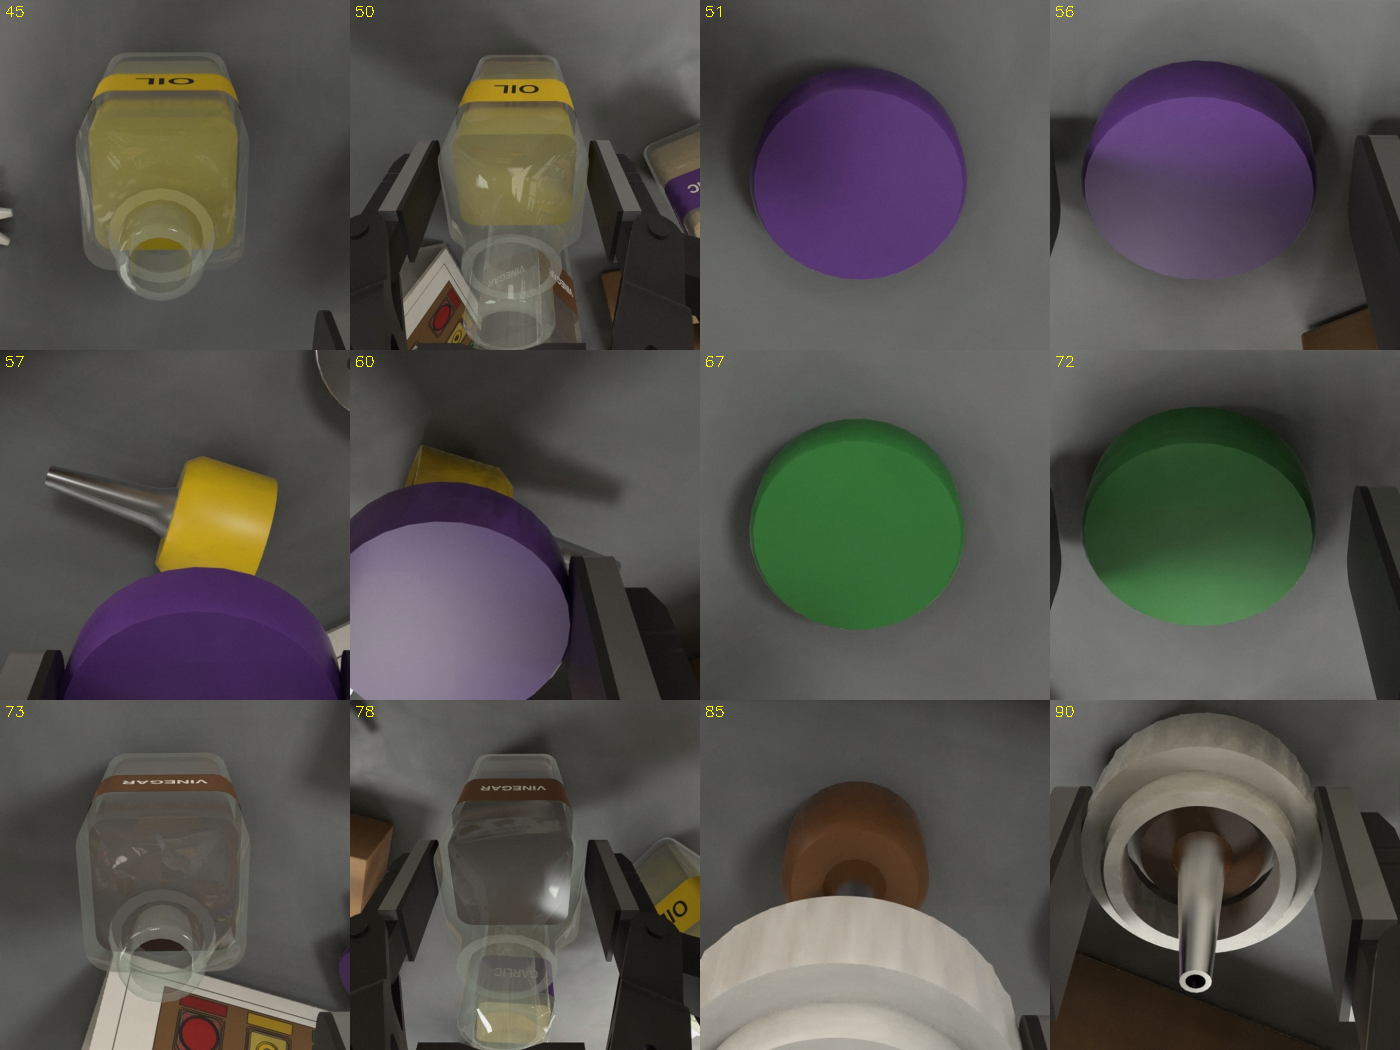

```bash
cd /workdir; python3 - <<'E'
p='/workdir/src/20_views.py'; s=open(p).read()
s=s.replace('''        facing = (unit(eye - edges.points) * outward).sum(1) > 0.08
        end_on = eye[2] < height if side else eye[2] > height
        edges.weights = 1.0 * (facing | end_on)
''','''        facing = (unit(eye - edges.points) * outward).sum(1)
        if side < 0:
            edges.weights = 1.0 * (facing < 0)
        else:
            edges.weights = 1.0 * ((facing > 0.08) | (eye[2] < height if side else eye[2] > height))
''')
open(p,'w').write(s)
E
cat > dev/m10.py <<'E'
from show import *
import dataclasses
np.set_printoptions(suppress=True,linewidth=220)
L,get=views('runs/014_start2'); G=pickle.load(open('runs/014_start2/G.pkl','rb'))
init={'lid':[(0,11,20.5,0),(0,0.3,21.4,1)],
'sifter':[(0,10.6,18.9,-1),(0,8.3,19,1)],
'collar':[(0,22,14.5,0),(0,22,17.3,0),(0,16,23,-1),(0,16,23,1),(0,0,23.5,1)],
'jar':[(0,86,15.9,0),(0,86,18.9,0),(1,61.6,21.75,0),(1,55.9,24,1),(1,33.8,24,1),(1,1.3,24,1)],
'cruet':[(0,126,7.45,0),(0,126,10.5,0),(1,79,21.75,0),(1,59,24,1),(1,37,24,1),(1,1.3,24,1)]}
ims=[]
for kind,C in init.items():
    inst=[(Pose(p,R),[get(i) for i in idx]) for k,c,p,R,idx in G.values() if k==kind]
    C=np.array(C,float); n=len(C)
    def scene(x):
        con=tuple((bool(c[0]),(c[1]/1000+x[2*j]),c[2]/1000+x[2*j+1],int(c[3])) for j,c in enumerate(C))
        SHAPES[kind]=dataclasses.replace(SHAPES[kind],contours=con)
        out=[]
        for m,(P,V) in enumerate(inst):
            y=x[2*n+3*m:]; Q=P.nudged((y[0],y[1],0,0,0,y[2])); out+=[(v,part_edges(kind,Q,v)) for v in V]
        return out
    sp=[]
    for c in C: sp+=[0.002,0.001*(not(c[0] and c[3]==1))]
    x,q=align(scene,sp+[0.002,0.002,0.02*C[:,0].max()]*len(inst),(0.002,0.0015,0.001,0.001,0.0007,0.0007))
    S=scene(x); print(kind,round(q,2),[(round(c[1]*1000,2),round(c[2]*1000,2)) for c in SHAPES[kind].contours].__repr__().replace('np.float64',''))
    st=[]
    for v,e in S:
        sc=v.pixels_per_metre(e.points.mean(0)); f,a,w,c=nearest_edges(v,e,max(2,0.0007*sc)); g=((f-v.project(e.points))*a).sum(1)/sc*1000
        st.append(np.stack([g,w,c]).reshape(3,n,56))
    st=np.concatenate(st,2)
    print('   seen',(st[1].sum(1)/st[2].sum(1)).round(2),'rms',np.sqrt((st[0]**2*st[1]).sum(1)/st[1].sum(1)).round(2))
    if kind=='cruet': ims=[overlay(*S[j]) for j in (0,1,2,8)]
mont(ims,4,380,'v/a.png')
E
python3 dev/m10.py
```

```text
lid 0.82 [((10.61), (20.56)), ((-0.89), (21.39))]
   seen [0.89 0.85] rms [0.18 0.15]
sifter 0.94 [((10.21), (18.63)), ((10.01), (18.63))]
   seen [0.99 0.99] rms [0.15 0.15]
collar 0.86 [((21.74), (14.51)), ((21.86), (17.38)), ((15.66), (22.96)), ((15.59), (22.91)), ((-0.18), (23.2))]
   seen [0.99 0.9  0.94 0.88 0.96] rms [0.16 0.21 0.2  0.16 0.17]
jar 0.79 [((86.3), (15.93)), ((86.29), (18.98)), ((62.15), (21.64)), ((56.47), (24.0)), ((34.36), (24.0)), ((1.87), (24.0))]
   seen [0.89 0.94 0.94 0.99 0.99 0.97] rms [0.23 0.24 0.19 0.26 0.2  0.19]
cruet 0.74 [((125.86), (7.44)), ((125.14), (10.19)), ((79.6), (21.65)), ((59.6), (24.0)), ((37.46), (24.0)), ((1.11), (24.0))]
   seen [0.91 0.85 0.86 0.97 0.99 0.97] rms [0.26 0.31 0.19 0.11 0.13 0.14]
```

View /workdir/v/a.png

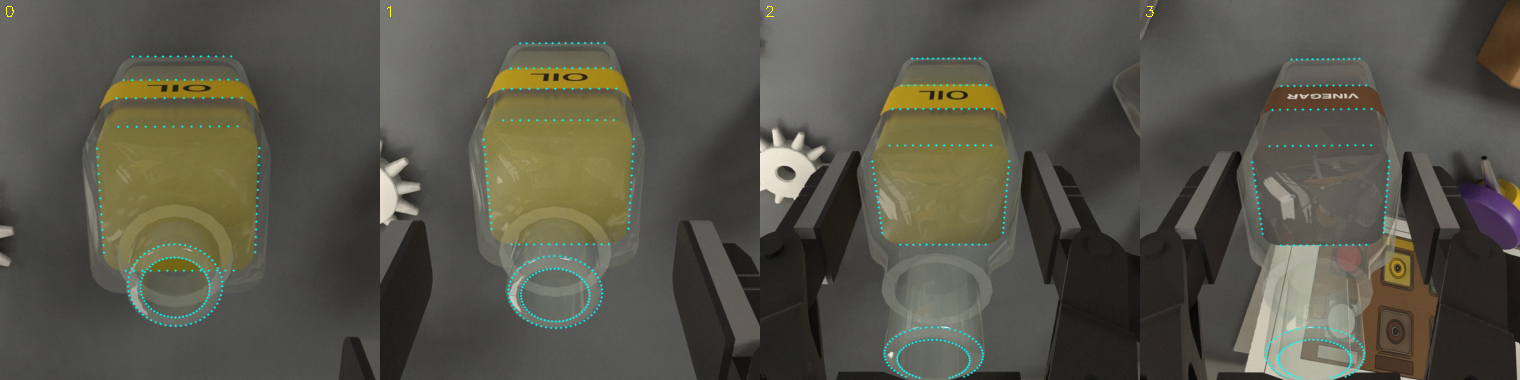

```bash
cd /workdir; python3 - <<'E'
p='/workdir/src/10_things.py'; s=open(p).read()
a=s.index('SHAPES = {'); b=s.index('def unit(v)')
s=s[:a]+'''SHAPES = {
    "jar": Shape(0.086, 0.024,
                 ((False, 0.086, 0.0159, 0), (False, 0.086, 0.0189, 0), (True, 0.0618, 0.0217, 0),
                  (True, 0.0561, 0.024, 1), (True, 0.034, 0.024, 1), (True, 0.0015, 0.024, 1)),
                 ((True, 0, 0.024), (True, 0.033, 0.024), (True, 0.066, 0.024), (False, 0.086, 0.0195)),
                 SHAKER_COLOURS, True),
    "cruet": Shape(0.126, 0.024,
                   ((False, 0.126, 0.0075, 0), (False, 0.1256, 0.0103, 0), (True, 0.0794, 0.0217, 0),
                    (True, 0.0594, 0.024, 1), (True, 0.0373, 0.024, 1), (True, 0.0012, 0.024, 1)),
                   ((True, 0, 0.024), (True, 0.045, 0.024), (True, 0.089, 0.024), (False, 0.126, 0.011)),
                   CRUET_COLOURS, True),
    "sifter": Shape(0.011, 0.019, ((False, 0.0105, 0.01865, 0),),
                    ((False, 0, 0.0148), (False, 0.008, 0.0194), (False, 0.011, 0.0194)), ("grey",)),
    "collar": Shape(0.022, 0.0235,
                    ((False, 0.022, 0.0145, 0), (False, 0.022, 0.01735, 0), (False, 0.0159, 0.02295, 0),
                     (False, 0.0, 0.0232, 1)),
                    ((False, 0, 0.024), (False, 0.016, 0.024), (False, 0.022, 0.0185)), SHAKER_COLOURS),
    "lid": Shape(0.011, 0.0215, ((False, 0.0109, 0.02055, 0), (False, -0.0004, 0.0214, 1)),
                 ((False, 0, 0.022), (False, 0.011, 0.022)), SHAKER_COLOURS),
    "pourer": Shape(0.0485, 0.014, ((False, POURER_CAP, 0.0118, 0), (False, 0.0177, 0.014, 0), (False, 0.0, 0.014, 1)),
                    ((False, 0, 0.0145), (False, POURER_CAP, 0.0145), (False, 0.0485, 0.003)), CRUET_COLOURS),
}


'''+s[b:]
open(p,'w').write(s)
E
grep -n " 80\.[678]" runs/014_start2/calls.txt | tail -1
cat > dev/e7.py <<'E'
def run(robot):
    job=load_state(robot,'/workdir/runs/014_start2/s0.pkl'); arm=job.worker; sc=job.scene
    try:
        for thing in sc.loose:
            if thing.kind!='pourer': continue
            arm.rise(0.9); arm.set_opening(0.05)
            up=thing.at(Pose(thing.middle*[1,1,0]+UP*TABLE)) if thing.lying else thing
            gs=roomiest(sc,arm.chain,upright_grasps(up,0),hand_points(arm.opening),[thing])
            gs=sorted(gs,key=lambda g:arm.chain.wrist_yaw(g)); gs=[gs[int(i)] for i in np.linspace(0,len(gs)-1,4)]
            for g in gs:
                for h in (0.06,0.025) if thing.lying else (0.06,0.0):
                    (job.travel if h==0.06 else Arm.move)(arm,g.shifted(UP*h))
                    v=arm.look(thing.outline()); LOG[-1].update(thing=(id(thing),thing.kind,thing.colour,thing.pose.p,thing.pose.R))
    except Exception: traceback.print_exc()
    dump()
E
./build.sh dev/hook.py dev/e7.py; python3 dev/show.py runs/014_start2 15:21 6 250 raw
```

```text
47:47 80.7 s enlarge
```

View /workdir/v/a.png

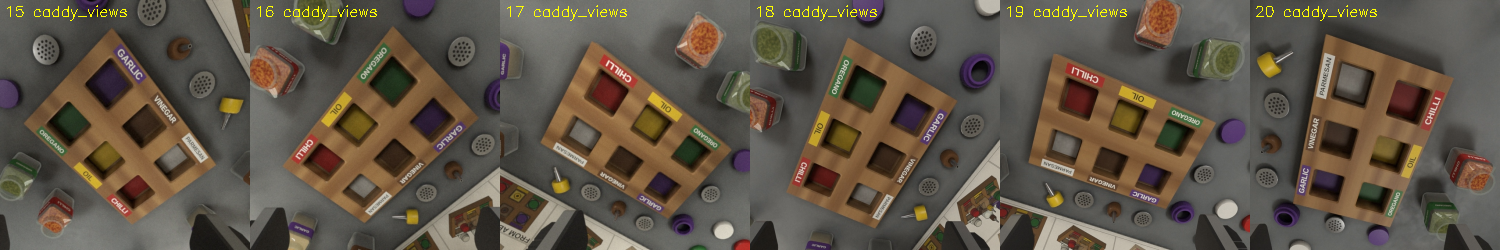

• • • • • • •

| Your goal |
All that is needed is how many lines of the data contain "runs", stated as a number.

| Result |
4